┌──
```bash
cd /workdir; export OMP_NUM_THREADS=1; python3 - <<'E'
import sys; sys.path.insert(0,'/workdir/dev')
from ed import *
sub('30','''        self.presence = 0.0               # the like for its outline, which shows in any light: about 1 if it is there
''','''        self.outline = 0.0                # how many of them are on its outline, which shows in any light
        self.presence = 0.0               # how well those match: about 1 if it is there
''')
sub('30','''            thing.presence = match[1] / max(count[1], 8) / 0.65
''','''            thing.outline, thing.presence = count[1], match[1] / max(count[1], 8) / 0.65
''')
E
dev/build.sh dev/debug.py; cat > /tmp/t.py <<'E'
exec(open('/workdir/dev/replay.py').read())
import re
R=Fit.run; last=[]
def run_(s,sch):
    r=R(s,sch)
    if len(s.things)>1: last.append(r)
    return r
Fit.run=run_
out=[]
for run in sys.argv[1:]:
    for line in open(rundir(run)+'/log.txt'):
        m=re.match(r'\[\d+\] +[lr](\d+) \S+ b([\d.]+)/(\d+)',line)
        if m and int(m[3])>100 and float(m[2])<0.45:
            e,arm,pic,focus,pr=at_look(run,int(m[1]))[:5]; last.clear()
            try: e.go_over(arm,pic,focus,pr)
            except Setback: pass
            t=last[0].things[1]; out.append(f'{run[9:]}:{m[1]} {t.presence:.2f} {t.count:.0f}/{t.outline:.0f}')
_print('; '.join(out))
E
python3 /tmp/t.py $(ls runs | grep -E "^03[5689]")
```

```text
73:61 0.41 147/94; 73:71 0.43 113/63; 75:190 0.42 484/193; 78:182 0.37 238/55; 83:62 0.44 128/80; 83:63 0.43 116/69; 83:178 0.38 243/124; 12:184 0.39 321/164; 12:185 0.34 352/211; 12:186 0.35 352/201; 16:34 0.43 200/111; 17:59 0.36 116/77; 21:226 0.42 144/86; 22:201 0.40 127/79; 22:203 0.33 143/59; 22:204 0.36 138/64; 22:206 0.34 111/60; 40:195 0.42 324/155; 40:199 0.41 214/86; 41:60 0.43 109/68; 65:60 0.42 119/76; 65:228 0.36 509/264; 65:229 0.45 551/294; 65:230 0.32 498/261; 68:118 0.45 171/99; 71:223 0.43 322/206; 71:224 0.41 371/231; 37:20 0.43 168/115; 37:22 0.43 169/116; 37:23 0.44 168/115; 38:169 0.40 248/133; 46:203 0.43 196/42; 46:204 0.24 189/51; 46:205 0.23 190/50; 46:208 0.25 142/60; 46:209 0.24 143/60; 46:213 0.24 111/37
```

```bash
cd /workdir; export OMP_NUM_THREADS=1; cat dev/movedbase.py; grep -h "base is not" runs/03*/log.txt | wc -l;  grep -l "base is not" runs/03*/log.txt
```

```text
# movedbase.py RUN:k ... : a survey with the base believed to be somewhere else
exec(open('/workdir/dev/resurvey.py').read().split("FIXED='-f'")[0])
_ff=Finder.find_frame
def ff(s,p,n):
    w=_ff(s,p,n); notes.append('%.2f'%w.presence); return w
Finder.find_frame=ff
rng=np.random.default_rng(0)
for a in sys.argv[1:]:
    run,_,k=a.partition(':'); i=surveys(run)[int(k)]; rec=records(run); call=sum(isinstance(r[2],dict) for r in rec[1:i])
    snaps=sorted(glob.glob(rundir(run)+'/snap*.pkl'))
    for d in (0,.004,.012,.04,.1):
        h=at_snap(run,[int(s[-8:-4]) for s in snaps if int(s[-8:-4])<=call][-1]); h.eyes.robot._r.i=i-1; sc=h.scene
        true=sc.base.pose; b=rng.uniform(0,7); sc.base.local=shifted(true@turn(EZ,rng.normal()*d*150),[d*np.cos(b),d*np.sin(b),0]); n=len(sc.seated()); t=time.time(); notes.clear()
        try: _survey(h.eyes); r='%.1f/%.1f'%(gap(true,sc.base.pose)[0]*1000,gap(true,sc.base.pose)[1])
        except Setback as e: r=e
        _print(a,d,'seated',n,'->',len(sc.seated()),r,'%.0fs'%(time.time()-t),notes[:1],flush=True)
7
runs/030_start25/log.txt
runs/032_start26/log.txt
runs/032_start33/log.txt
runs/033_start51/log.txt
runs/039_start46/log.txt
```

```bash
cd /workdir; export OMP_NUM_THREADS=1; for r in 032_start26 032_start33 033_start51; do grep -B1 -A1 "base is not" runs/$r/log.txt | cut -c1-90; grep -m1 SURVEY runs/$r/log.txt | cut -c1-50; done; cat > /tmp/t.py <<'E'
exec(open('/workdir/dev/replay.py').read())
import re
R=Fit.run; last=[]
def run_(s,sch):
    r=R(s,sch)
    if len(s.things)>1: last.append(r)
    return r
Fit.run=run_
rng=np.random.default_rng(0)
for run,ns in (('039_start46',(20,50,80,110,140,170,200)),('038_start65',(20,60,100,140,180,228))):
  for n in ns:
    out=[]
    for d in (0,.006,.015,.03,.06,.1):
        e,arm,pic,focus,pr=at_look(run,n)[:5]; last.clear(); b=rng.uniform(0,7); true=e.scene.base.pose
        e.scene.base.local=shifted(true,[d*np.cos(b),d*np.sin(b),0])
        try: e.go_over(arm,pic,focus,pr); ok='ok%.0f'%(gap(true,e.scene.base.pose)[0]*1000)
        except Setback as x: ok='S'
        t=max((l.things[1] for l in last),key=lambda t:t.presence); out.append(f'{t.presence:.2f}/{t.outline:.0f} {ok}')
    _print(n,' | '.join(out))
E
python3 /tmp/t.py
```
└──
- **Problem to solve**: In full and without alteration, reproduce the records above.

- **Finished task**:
```bash
cd /workdir; export OMP_NUM_THREADS=1; python3 - <<'E'
import sys; sys.path.insert(0,'/workdir/dev')
from ed import *
sub('30','''        self.presence = 0.0               # the like for its outline, which shows in any light: about 1 if it is there
''','''        self.outline = 0.0                # how many of them are on its outline, which shows in any light
        self.presence = 0.0               # how well those match: about 1 if it is there
''')
sub('30','''            thing.presence = match[1] / max(count[1], 8) / 0.65
''','''            thing.outline, thing.presence = count[1], match[1] / max(count[1], 8) / 0.65
''')
E
dev/build.sh dev/debug.py; cat > /tmp/t.py <<'E'
exec(open('/workdir/dev/replay.py').read())
import re
R=Fit.run; last=[]
def run_(s,sch):
    r=R(s,sch)
    if len(s.things)>1: last.append(r)
    return r
Fit.run=run_
out=[]
for run in sys.argv[1:]:
    for line in open(rundir(run)+'/log.txt'):
        m=re.match(r'\[\d+\] +[lr](\d+) \S+ b([\d.]+)/(\d+)',line)
        if m and int(m[3])>100 and float(m[2])<0.45:
            e,arm,pic,focus,pr=at_look(run,int(m[1]))[:5]; last.clear()
            try: e.go_over(arm,pic,focus,pr)
            except Setback: pass
            t=last[0].things[1]; out.append(f'{run[9:]}:{m[1]} {t.presence:.2f} {t.count:.0f}/{t.outline:.0f}')
_print('; '.join(out))
E
python3 /tmp/t.py $(ls runs | grep -E "^03[5689]")
```

```text
73:61 0.41 147/94; 73:71 0.43 113/63; 75:190 0.42 484/193; 78:182 0.37 238/55; 83:62 0.44 128/80; 83:63 0.43 116/69; 83:178 0.38 243/124; 12:184 0.39 321/164; 12:185 0.34 352/211; 12:186 0.35 352/201; 16:34 0.43 200/111; 17:59 0.36 116/77; 21:226 0.42 144/86; 22:201 0.40 127/79; 22:203 0.33 143/59; 22:204 0.36 138/64; 22:206 0.34 111/60; 40:195 0.42 324/155; 40:199 0.41 214/86; 41:60 0.43 109/68; 65:60 0.42 119/76; 65:228 0.36 509/264; 65:229 0.45 551/294; 65:230 0.32 498/261; 68:118 0.45 171/99; 71:223 0.43 322/206; 71:224 0.41 371/231; 37:20 0.43 168/115; 37:22 0.43 169/116; 37:23 0.44 168/115; 38:169 0.40 248/133; 46:203 0.43 196/42; 46:204 0.24 189/51; 46:205 0.23 190/50; 46:208 0.25 142/60; 46:209 0.24 143/60; 46:213 0.24 111/37
```

```bash
cd /workdir; export OMP_NUM_THREADS=1; cat dev/movedbase.py; grep -h "base is not" runs/03*/log.txt | wc -l;  grep -l "base is not" runs/03*/log.txt
```

```text
# movedbase.py RUN:k ... : a survey with the base believed to be somewhere else
exec(open('/workdir/dev/resurvey.py').read().split("FIXED='-f'")[0])
_ff=Finder.find_frame
def ff(s,p,n):
    w=_ff(s,p,n); notes.append('%.2f'%w.presence); return w
Finder.find_frame=ff
rng=np.random.default_rng(0)
for a in sys.argv[1:]:
    run,_,k=a.partition(':'); i=surveys(run)[int(k)]; rec=records(run); call=sum(isinstance(r[2],dict) for r in rec[1:i])
    snaps=sorted(glob.glob(rundir(run)+'/snap*.pkl'))
    for d in (0,.004,.012,.04,.1):
        h=at_snap(run,[int(s[-8:-4]) for s in snaps if int(s[-8:-4])<=call][-1]); h.eyes.robot._r.i=i-1; sc=h.scene
        true=sc.base.pose; b=rng.uniform(0,7); sc.base.local=shifted(true@turn(EZ,rng.normal()*d*150),[d*np.cos(b),d*np.sin(b),0]); n=len(sc.seated()); t=time.time(); notes.clear()
        try: _survey(h.eyes); r='%.1f/%.1f'%(gap(true,sc.base.pose)[0]*1000,gap(true,sc.base.pose)[1])
        except Setback as e: r=e
        _print(a,d,'seated',n,'->',len(sc.seated()),r,'%.0fs'%(time.time()-t),notes[:1],flush=True)
7
runs/030_start25/log.txt
runs/032_start26/log.txt
runs/032_start33/log.txt
runs/033_start51/log.txt
runs/039_start46/log.txt
```

```bash
cd /workdir; export OMP_NUM_THREADS=1; for r in 032_start26 032_start33 033_start51; do grep -B1 -A1 "base is not" runs/$r/log.txt | cut -c1-90; grep -m1 SURVEY runs/$r/log.txt | cut -c1-50; done; cat > /tmp/t.py <<'E'
exec(open('/workdir/dev/replay.py').read())
import re
R=Fit.run; last=[]
def run_(s,sch):
    r=R(s,sch)
    if len(s.things)>1: last.append(r)
    return r
Fit.run=run_
rng=np.random.default_rng(0)
for run,ns in (('039_start46',(20,50,80,110,140,170,200)),('038_start65',(20,60,100,140,180,228))):
  for n in ns:
    out=[]
    for d in (0,.006,.015,.03,.06,.1):
        e,arm,pic,focus,pr=at_look(run,n)[:5]; last.clear(); b=rng.uniform(0,7); true=e.scene.base.pose
        e.scene.base.local=shifted(true,[d*np.cos(b),d*np.sin(b),0])
        try: e.go_over(arm,pic,focus,pr); ok='ok%.0f'%(gap(true,e.scene.base.pose)[0]*1000)
        except Setback as x: ok='S'
        t=max((l.things[1] for l in last),key=lambda t:t.presence); out.append(f'{t.presence:.2f}/{t.outline:.0f} {ok}')
    _print(n,' | '.join(out))
E
python3 /tmp/t.py
```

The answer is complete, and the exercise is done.